ORDER DENYING MOTION TO VACATE

SHERMAN G. FINESILVER, Chief Judge.

This matter comes before the Court on Plaintiffs Oral Motion to Vacate Orders and Judgment, made at an informal conference on September 24, 1991. 1 The question presented is whether, upon a voluntary settlement by the litigants, we should vacate our prior orders and judgment after an appeal has been perfected. For the reasons enunciated below, the motion is hereby DENIED.

I.

BACKGROUND

This case involves Plaintiffs weekly newspaper, the Weekly Register-Call, and Defendants’ weekly publication, the Gilpin County Advocate. Both papers serve the same area, Gilpin County, Colorado. In a complaint filed on February 15, 1990, Plaintiff alleged that Defendants pirated copyrighted stories appearing in the Call. Plaintiff brought four causes of action seeking relief for violations of federal copyright infringement laws and the false designation of authorship statute, and state prohibitions against deceptive trade practices and conspiracy.

On August 14, 1990, Defendants filed two counterclaims for copyright infringement and common law libel. On September 21, 1990, Plaintiff/Counter-Defendant asserted a counterclaim against Defendants/Counter-Plaintiffs for frivolous and groundless litigation.

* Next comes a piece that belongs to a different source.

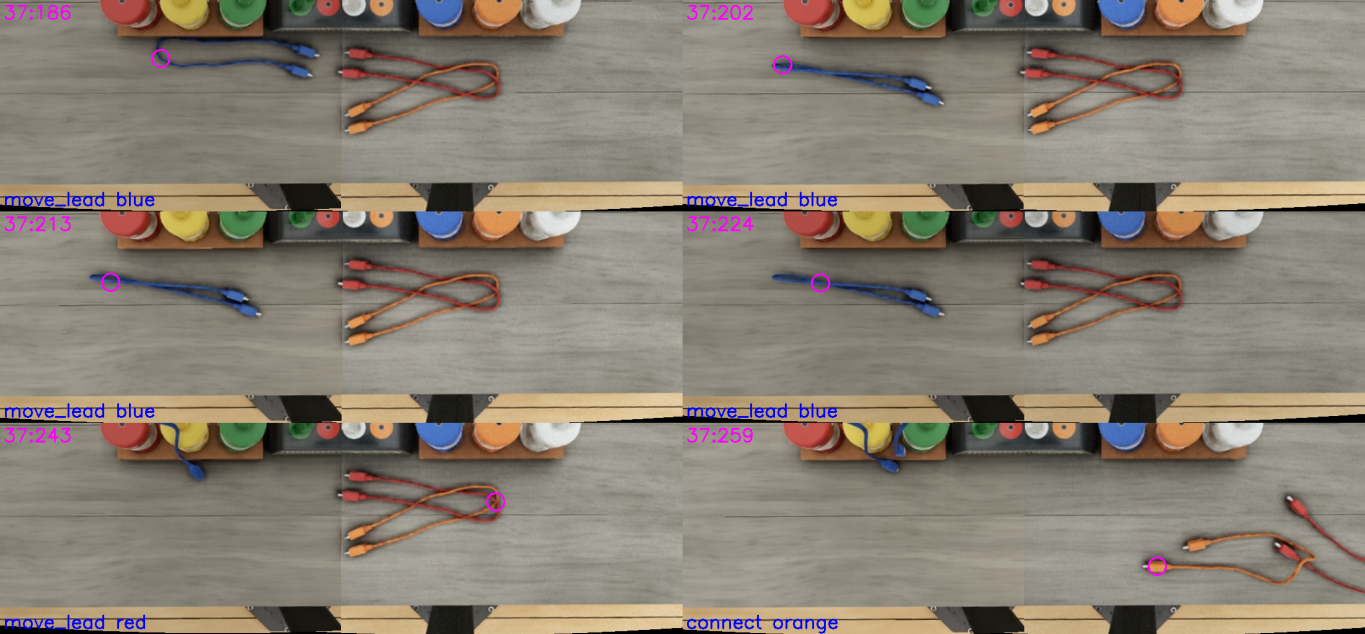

Defendants moved for summary judgment on Plaintiff’s initial four causes of action on November 21, 1990. On December 10, 1990, Plaintiff/Counter-Defendant filed a motion for summary judgment on Defendants/Counter-Plaintiffs’ libel counterclaim.

The Court issued an Order on February 7, 1991. Russell v. Turnbaugh, No. 90-F-272, 1991 U.S.Dist. LEXIS 11573 (D.Colo. Feb. 7, 1991). The Order granted Defendants’ motion for summary judgment on the federal claims for copyright infringement and false designation of authorship. We dismissed the remaining state law claims under principles of pendent jurisdiction. The Court also granted Plaintiff/Counter-Defendant’s motion for summary judgment on Defendants’ counterclaim for libel.

On February 14, 1991, Plaintiff moved for summary judgment on their counterclaim and for sanctions under Fed.R.Civ.P. 11. Defendants moved to dismiss the cause of action. On February 15, 1991, the Court granted Defendants’ motion to dismiss without prejudice their copyright counterclaim.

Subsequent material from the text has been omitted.